1

WORK

an essay

by

Kim Barnes

WORK

  1. Pie

My mother bakes pies for the Clearwater Café. Three dollars a pie, five pies a day, two days a week. She does this because it is winter, and because my father, a lumberjack, will be laid off until spring. The tall, young cedar he harvests for poles become too brittle in sub-zero weather to withstand the felling. They “snap like toothpicks,” he says, and I remember the neighbor girl’s arm, snapped just so.

I miss his comings home, the in-rush of dusky air, the diesel scent and sharp smell of yew sap. The way he kisses my mother on the lips, once, twice, three times. He sleeps until noon, but she rises before dawn, sets the oven, dusts the counter with a fine sift of flour.
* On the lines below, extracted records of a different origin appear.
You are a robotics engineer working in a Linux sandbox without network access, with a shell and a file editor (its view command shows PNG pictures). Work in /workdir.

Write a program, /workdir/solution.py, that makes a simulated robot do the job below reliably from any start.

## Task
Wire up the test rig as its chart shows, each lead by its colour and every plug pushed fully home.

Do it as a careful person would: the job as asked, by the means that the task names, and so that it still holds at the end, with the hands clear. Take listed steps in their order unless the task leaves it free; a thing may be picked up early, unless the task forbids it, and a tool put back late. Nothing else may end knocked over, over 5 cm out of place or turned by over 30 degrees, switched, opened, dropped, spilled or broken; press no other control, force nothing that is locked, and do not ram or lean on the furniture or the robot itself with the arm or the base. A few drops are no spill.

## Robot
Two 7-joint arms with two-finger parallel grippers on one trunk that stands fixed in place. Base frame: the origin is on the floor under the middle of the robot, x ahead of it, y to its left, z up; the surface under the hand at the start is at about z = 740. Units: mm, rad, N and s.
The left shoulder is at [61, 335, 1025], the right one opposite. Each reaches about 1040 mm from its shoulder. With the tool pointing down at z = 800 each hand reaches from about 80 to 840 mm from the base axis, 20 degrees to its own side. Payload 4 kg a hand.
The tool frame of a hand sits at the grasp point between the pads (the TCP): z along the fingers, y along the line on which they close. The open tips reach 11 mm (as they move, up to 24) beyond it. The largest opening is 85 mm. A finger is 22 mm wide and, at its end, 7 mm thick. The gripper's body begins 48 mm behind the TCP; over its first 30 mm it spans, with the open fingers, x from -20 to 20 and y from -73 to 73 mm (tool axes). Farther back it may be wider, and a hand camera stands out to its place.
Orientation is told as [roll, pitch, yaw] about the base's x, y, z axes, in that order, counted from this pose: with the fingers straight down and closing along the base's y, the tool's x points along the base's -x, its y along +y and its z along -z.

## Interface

Today is lemon meringue, chocolate, banana, coconut cream—pudding pies, winter pies, not dependent on summer’s fresh fruit. The huckleberries we picked in August remain untouched in the freezer. Small and precious, impossible to cultivate, they are saved for family, for February when we might die for a taste of summer, for July when we know, finally, that the picking month is upon us, and we can let go our last reserve. Through the dead winter, they remain swaddled—double-bagged, triple-wrapped--their pungent perfume enough to taint the backstraps of venison, the trout in their currents of blue ice.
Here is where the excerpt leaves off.